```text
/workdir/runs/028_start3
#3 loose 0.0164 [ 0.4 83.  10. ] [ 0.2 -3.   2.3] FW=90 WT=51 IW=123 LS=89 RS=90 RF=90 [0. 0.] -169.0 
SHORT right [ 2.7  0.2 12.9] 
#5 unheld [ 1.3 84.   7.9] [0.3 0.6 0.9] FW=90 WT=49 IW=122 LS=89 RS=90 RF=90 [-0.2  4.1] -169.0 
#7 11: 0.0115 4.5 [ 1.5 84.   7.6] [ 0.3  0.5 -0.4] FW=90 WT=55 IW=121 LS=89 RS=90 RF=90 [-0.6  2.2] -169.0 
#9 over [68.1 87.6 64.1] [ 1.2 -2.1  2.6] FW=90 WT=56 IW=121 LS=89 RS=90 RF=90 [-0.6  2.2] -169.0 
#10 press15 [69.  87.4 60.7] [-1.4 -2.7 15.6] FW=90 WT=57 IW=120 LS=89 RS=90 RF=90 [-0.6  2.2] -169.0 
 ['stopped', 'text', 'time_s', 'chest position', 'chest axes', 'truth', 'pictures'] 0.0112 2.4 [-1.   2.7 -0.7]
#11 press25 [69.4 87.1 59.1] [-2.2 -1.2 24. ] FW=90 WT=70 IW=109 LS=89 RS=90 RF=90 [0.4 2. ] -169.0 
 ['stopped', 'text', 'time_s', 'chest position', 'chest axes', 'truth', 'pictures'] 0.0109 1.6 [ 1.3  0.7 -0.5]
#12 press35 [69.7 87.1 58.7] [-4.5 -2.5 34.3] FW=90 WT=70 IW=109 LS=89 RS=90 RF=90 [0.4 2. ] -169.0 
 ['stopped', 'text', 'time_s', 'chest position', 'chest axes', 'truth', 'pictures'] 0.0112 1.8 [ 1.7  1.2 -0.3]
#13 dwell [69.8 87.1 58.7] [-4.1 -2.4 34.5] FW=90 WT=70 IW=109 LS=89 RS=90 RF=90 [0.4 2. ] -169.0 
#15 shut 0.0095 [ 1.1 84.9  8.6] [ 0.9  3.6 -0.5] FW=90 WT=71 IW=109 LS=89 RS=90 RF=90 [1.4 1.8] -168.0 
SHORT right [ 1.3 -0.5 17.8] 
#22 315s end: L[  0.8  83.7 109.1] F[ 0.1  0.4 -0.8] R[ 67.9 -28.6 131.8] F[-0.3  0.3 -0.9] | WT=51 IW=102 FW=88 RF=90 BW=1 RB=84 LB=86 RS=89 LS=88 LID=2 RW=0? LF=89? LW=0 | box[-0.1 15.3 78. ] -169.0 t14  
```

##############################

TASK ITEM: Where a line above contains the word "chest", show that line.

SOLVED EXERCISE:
 ['stopped', 'text', 'time_s', 'chest position', 'chest axes', 'truth', 'pictures'] 0.0112 2.4 [-1.   2.7 -0.7]
 ['stopped', 'text', 'time_s', 'chest position', 'chest axes', 'truth', 'pictures'] 0.0109 1.6 [ 1.3  0.7 -0.5]
 ['stopped', 'text', 'time_s', 'chest position', 'chest axes', 'truth', 'pictures'] 0.0112 1.8 [ 1.7  1.2 -0.3]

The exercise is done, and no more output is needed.